= Evelyn Norris =

Singaporean educator (1918–2014)

Noel Evelyn Norris (25 December 1918 – 15 February 2014) was a Singaporean educator best known for her association with Raffles Girls' School. She was also the first principal of Crescent Girls' School. Norris was a volunteer in the Royal Air Force during World War II and later became a Major in the People's Defence Force in charge of the Singapore Women Auxiliary Corps.

== Biography ==

Norris was born Noel Evelyn Norris on 25 December 1918. She started primary school at Raffles Girls' Primary School in 1925. She attended Raffles Girls' Schools until 1933, when she studied for a year at St. George's Girls School. She studied history at Raffles College and earned a degree in Education.

Norris started teaching at Bukit Panjang Primary School in 1939, but when World War II broke out, she went to India and Ceylon as a volunteer in the Royal Air Force (RAF). In the RAF, she worked as a librarian in the Royal Air Force Library. When the war ended, she came back to Singapore and taught history at the Raffles Girls' School (RGS) from 1946 to 1955. In 1956 she became the principal of the new Crescent Girls' School. Norris came back to RGS to work as principal there until she retired in 1976.

During her leadership at RGS, Norris developed extracurricular activities, including various sports and music programs. She also encouraged students to learn and understand various "mother tongue" languages in Singapore by conducting weekly assemblies in different languages each week.
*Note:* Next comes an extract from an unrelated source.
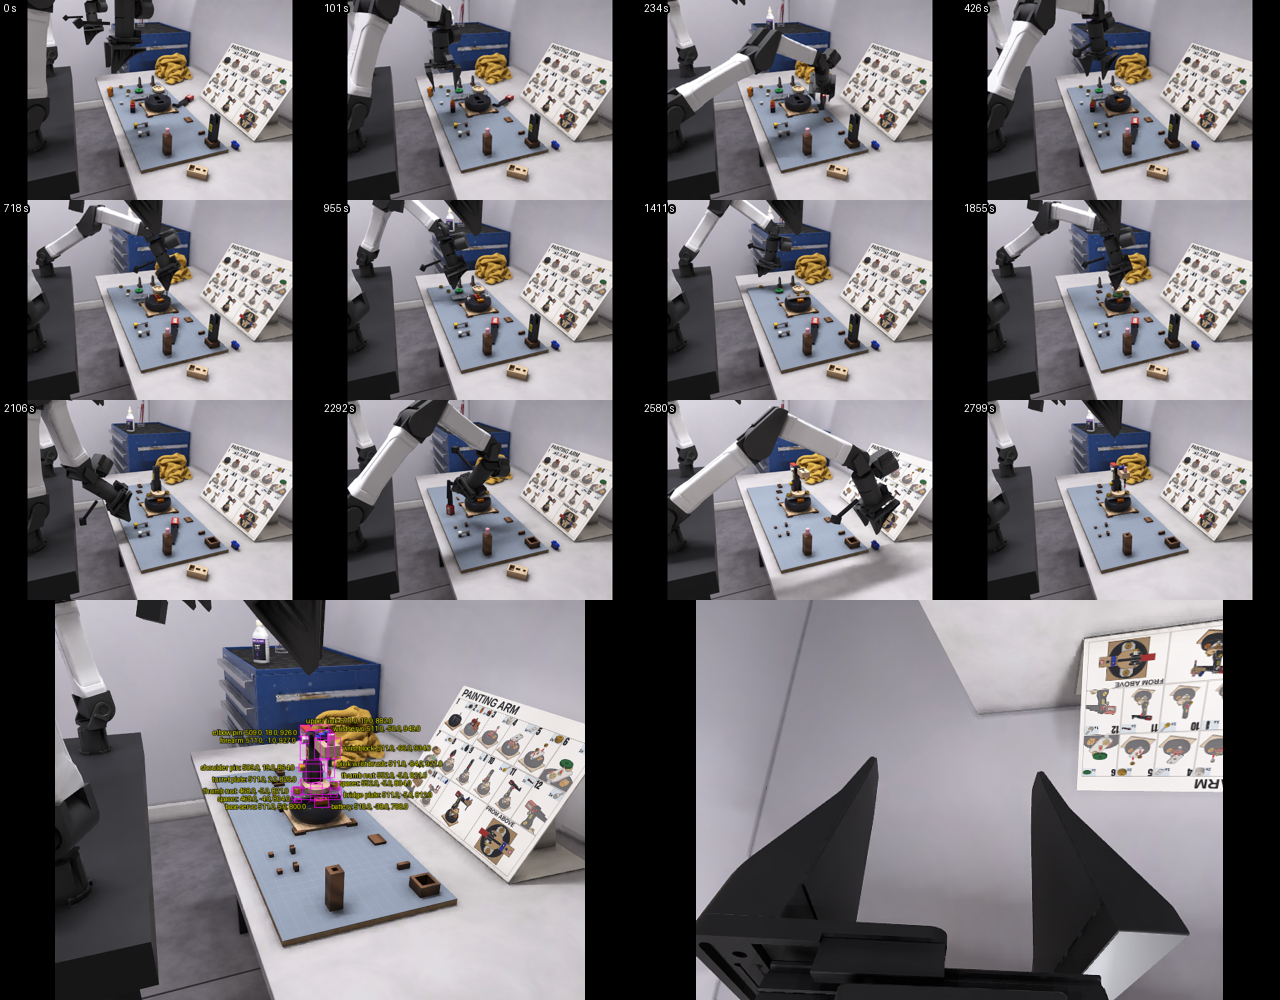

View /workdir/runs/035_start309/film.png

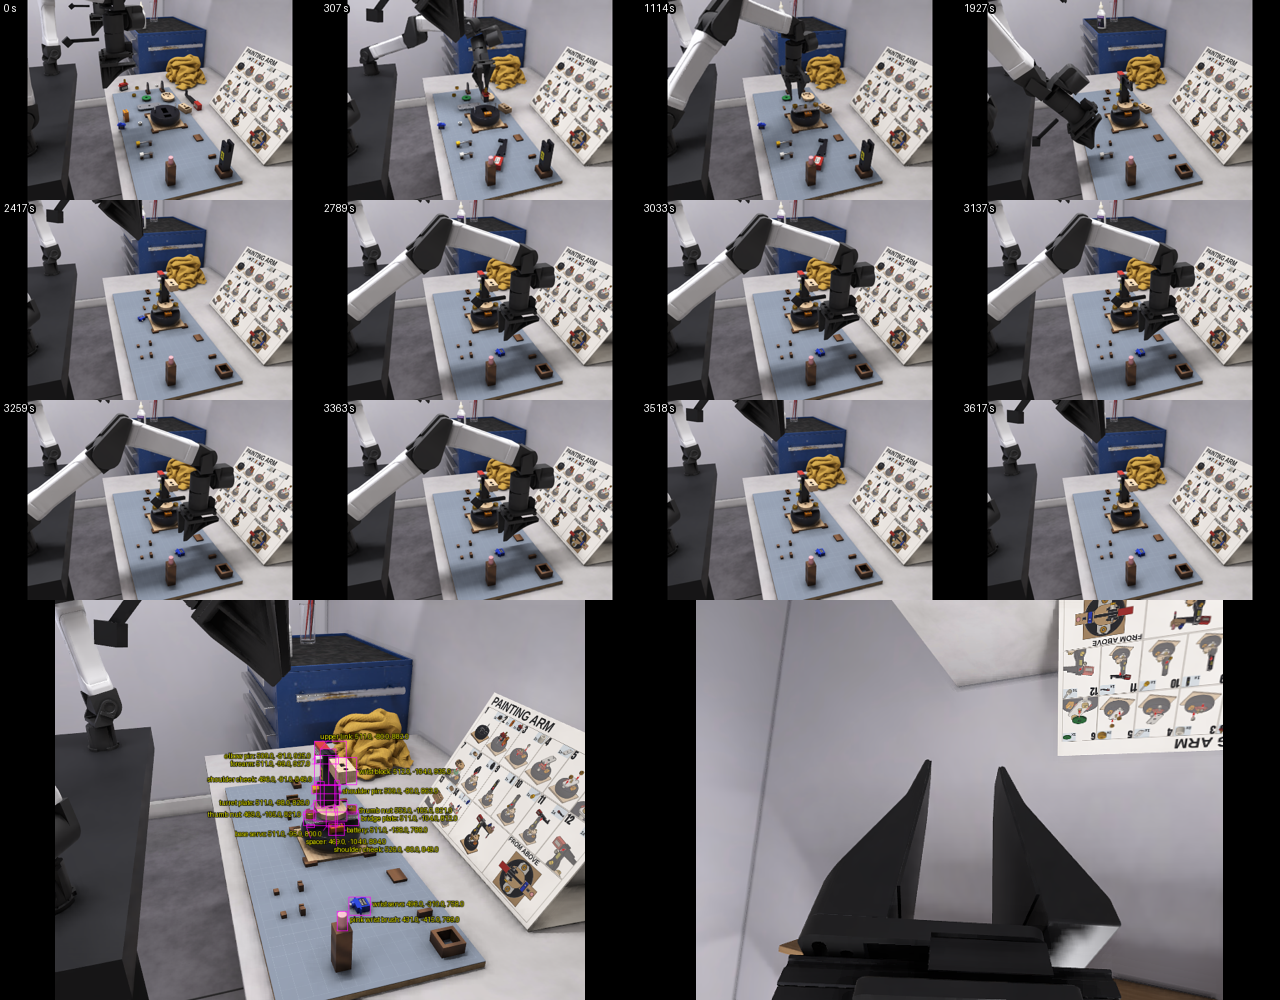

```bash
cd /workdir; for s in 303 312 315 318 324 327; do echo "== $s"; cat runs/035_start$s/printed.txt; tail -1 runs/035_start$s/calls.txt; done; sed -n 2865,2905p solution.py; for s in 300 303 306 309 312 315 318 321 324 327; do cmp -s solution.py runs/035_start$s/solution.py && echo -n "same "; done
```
These assemblies rotated through English, Malay and Tamil and other classes included Mandarin. Norris also worked on Ministry of Education committees and helped revise the history syllabus. Norris also stayed active in the People's Defence Force, eventually becoming a Major of the Singapore Women Auxiliary Corps, and later took over the National Cadet Corps girls' section.

After retiring, Norris dedicated her life to community service and worked as a volunteer at the Society for the Prevention of Cruelty to Animals (SPCA). She also taught at the School for Retarded Children.

In November 2011, Norris had a stroke and spent around six months in Tan Tock Seng Hospital. After her discharge, a group made up of former students and faculty of Raffles Girls' School took care of her at her home in Brighton Crescent. Norris died on 15 February 2014.

Norris was awarded the Public Service Administration Medal (Silver) in 1964. In 1977, she was awarded the Long Service Medal. Norris was inducted into the Singapore Women's Hall of Fame in 2019.